Notizie di tale portata non sono
frequenti, sebbene l’arrivo di cani, scimmie, topi,
e quant’altri “non umani” a scopo di smistamento o allevamento negli
appositi stabilimenti sia
praticamente continuo e costante in Italia.
I media dovrebbero infatti pubblicare
notizie del genere ogni settimana, o quasi, e non solo per gli arrivi, bensì anche per le
“partenze”, ossia per l’invio dei “soggetti” ai laboratori di vivisezione,
numerosissimi. Il motivo contingente è peraltro noto. Da alcuni mesi alcuni politici e attivisti si
stanno preoccupando di porre un limite a tali “pratiche” in Lombardia,
anche a seguito dell’iter parlamentare
riguardante il recepimento della direttiva 2010/63 sulla vivisezione, previsto entro fine anno. E solo ciò fa
ovviamente notizia. Non possiamo peraltro che ringraziare chi si preoccupa per
gli aspetti di tale angoscioso problema, ed auspicare di cuore che le loro
iniziative abbiano il miglior successo.
I cani di Green Hill e le scimmie della Harlan
sono certamente dei buoni argomenti
per suscitare l’empatia e la compassione
della popolazione verso una pratica così discussa e crudele quale la
sperimentazione su animali non umani, obbligatoria a livello comunitario
praticamente per ogni prodotto industriale. E si fa bene a manifestare contro di
essa. Ma non solo per cani e scimmie,
ovviamente, bensì anche per tutti gli altri non umani (gatti, gerbilli, pesci,
topi, ratti, porcellini d’India, conigli e rane)

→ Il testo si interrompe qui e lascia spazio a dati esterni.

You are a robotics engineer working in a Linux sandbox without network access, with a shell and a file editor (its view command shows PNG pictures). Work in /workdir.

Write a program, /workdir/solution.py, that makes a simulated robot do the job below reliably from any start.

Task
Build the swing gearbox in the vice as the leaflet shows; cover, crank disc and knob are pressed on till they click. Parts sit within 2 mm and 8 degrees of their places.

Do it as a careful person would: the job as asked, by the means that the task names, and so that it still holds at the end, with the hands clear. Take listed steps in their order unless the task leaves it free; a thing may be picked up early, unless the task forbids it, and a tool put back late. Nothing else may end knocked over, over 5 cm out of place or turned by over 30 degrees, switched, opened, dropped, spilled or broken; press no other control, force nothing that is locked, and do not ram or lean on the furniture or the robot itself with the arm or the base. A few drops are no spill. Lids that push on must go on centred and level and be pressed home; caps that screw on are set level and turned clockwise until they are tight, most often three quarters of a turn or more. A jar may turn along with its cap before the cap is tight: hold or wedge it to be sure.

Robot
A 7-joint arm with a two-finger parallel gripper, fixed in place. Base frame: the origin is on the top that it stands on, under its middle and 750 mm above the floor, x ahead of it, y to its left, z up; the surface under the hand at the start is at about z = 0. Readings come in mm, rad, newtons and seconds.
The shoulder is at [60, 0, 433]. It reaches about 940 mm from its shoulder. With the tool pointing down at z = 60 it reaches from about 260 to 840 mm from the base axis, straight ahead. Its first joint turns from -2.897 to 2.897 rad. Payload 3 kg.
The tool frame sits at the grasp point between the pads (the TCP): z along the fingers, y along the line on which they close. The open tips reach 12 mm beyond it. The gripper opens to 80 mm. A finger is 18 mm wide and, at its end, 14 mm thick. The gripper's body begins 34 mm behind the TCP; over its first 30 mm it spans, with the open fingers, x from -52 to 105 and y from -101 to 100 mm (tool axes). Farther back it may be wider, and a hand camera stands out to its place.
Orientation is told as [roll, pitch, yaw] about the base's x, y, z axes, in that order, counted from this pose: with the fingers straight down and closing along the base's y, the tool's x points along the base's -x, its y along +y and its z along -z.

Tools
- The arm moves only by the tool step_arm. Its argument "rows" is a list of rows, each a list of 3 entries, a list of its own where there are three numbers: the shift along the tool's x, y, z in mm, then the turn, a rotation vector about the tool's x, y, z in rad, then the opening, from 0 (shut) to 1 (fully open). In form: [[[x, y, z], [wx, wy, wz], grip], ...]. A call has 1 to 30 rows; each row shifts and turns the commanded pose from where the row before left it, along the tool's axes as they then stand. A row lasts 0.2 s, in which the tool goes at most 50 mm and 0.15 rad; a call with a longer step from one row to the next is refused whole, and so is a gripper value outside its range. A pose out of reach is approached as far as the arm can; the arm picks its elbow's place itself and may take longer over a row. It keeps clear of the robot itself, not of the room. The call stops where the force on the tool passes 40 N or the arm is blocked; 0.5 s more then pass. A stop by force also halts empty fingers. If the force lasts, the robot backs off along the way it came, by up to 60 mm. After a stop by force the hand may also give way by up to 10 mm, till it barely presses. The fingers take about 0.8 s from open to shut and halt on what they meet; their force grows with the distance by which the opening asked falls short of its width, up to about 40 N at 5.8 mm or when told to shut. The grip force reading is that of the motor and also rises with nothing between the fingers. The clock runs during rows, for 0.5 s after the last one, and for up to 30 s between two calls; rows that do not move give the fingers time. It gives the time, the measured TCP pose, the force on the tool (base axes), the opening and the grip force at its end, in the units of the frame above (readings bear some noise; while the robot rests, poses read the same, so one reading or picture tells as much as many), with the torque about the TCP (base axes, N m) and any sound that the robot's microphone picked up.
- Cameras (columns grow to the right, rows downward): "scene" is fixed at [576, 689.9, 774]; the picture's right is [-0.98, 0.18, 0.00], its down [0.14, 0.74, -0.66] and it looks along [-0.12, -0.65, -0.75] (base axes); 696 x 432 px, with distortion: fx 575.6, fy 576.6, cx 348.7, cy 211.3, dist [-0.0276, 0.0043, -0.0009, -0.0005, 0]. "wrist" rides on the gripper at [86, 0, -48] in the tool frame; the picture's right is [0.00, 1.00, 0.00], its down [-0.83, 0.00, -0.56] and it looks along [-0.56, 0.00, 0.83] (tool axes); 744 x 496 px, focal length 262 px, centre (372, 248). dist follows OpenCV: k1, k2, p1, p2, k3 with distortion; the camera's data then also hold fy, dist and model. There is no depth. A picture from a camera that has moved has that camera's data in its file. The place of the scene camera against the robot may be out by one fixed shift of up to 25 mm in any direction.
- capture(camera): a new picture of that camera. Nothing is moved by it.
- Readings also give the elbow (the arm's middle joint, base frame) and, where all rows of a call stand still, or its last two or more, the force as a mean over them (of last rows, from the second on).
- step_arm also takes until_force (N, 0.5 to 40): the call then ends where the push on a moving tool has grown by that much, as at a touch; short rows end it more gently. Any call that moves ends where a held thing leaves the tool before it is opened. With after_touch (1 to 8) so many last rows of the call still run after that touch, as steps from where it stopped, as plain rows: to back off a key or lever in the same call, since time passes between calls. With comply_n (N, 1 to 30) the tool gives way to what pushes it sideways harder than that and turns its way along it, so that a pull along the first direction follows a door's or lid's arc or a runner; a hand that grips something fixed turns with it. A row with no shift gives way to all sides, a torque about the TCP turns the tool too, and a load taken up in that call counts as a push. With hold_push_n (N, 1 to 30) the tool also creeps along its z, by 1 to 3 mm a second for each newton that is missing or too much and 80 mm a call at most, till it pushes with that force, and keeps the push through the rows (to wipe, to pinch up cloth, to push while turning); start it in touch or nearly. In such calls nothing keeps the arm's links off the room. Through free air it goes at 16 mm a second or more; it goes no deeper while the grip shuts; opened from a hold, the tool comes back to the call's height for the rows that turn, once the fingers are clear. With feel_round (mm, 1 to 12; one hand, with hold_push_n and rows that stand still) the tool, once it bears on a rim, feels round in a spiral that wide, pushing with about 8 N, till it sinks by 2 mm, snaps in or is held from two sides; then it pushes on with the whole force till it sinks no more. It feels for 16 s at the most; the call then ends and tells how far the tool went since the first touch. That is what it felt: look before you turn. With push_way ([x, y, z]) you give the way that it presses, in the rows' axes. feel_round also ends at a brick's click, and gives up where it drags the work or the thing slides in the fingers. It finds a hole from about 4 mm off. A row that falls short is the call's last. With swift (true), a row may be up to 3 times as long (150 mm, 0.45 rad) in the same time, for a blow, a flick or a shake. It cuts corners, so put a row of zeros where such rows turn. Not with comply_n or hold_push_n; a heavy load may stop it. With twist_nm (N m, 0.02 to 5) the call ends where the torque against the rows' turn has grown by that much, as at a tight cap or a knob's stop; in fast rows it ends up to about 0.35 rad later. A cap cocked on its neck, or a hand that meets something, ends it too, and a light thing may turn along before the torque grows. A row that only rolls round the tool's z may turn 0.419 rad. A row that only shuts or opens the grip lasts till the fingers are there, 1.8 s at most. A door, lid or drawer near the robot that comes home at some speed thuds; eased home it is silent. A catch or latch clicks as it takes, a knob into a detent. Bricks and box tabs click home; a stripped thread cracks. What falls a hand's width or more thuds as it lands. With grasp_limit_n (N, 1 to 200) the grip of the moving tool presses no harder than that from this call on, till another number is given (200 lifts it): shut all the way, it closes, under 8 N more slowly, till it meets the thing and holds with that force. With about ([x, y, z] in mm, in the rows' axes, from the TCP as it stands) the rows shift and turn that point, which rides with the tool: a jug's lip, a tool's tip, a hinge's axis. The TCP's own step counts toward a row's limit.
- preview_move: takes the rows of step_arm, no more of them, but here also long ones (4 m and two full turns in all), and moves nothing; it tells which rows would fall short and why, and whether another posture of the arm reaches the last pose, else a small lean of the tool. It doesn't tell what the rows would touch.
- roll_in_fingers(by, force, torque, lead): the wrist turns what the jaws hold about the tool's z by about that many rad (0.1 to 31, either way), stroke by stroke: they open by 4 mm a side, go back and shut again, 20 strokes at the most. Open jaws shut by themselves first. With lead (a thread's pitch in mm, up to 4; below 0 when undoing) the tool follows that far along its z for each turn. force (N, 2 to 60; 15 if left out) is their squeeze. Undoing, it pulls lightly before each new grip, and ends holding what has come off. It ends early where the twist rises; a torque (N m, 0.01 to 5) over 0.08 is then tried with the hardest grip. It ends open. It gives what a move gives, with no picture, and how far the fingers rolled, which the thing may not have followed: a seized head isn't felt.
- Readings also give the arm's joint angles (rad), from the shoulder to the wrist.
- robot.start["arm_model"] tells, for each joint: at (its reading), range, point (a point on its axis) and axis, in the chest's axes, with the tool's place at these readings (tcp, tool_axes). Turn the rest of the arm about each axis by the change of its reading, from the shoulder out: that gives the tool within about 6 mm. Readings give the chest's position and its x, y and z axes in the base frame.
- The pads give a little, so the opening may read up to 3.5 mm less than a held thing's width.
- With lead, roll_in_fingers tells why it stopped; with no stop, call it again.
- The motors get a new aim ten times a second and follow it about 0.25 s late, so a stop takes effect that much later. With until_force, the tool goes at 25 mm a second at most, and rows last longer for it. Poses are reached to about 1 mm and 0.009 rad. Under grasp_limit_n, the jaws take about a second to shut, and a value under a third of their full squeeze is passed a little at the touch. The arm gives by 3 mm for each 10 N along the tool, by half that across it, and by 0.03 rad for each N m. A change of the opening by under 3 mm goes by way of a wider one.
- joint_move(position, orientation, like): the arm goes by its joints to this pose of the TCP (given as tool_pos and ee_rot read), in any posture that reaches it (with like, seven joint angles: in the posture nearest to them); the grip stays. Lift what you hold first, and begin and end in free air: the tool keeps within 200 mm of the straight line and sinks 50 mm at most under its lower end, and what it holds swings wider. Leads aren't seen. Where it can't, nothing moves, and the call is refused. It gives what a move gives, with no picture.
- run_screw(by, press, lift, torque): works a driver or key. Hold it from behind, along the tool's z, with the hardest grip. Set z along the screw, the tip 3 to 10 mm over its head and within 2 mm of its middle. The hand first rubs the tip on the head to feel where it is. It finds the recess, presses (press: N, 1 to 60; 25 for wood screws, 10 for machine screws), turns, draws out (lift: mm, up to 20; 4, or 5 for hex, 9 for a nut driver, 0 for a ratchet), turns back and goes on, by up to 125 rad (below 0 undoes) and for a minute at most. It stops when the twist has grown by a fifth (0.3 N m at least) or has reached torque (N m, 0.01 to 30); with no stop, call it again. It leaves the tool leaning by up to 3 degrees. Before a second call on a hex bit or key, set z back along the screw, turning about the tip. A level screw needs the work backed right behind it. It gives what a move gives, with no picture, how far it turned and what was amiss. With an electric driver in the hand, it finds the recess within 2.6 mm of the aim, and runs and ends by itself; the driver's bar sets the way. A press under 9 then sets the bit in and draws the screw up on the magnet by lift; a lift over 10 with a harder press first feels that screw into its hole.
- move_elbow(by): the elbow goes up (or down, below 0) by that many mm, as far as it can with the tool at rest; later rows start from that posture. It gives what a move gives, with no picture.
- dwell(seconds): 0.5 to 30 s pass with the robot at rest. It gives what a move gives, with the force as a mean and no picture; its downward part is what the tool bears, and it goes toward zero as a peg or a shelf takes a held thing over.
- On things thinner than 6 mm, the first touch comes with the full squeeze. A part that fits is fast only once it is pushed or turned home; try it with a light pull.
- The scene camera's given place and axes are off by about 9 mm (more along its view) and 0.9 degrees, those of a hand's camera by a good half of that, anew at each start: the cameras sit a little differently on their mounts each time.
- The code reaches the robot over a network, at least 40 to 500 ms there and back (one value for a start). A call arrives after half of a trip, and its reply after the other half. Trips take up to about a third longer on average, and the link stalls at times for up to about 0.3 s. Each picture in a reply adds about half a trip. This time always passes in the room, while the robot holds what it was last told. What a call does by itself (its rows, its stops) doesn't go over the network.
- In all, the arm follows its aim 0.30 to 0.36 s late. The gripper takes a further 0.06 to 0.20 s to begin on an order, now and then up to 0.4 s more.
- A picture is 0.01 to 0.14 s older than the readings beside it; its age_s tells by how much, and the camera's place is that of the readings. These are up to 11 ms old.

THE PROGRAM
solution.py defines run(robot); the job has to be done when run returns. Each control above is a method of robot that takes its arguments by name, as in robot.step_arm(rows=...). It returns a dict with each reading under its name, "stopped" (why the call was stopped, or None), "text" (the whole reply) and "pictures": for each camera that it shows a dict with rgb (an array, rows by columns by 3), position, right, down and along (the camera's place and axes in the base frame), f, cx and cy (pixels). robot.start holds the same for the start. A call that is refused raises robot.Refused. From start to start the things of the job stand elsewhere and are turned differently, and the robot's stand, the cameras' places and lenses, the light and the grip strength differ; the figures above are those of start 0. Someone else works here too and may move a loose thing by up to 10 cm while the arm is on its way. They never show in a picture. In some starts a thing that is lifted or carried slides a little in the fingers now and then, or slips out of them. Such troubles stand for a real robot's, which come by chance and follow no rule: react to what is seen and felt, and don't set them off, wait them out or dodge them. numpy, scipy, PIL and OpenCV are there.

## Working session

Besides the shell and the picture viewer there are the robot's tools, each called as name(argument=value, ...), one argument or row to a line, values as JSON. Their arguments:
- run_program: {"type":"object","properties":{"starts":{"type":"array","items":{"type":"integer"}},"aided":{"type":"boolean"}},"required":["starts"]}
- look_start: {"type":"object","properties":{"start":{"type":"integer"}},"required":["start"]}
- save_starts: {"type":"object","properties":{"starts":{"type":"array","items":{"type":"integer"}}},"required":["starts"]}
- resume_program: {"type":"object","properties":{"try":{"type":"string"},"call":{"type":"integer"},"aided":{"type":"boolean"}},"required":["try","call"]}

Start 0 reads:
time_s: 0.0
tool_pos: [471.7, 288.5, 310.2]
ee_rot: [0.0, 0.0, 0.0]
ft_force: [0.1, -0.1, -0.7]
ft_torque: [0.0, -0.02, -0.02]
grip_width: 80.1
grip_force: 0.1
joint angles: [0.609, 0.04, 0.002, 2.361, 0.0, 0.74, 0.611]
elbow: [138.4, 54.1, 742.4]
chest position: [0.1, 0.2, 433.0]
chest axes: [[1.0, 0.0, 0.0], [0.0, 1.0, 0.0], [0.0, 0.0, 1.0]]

che la suddetta direttiva (ed anche la precedente, dalla quale
deriva la nostra legge nazionale sulla vivisezione) prevede come specie
per le quali é obbligatorio (salvo deroghe come appunto le scimmie, per ora non
ancora riproducibili in cattività) ricorrere a soggetti
allevati in stabilimenti speciali. Anche per poter avere materiale “puro” da
utilizzare, ovviamente.
Le proteste “ufficiali” si sono fino ad ora concentrate su Green Hill a Brescia
e alla Harlan a Correzzana, invocando
motivazioni tecniche, ossia la mancata tenuta dei registri regolamentari
e della microchippatura dei soggetti, nel primo caso, e la impossibilità di
ospitare i primati negli stabilimenti attuali conformemente alle loro esigenze
etologiche , nel secondo (v. Corriere della Sera del 26 febbraio
2012, Cronache, pag. 22).
Tuttavia, la legge nazionale 116/92, all’Allegato
2, non prevede misure e regole “obbligatorie” per la tenuta degli allevamenti,
come è noto, ma solo “raccomandazioni”.
E la legge nazionale sul randagismo (281/91) e le disposizioni successive
riguardanti gli “animali d’affezione” come la
microchippatura obbligatoria per i cani (DPCM 2003) non pare si applichino alle
leggi speciali (quale proprio quella sulla
vivisezione). Difficile quindi
perseguire tale strada. Ma tutto ciò che si può fare va ovviamente fatto.
Ci auguriamo
peraltro che oltre a denunciare molto giustamente i possibili
illeciti nella “tenuta” degli animali non umani destinati alla vivisezione, ci si preoccupi
anche di far modificare in fretta la direttiva 2010/63 che all’articolo 2, come
denunciato nella “Lettera alle Istituzioni” firmata da numerose associazioni e da noi
inviata ai destinatari (Gruppi Parlamentari e Governo) il 17 febbraio u.s.
vieta agli
Stati membri di apportare misure nazionali “più rigorose” a favore degli
animali non umani utilizzati per la vivisezione (tranne quelle già in vigore al 9.11.2010)! Tale disposizione è paradossalmente stata
inserita proprio in una norma che dovrebbe mirare
(senza limiti) alla “protezione” di tali animali
non umani, ed è gravemente lesiva dei Trattati
e della Carta dei diritti fondamentali dell’Unione. Contro di essa andrebbe fatto
ricorso dal Governo presso il Tribunale della Corte di Giustizia
della UE per l’ annullamento,
o alla Commissione UE per la relativa proposta di modifica al Parlamento
Europeo.
In caso contrario, dal
2013 (ma in teoria fin dal novembre del 2010) non si potranno porre ulteriori ostacoli alla vivisezione, i cui fini
“unici” ( in pratica, tutti) sono sanciti all’articolo 5 della direttiva stessa.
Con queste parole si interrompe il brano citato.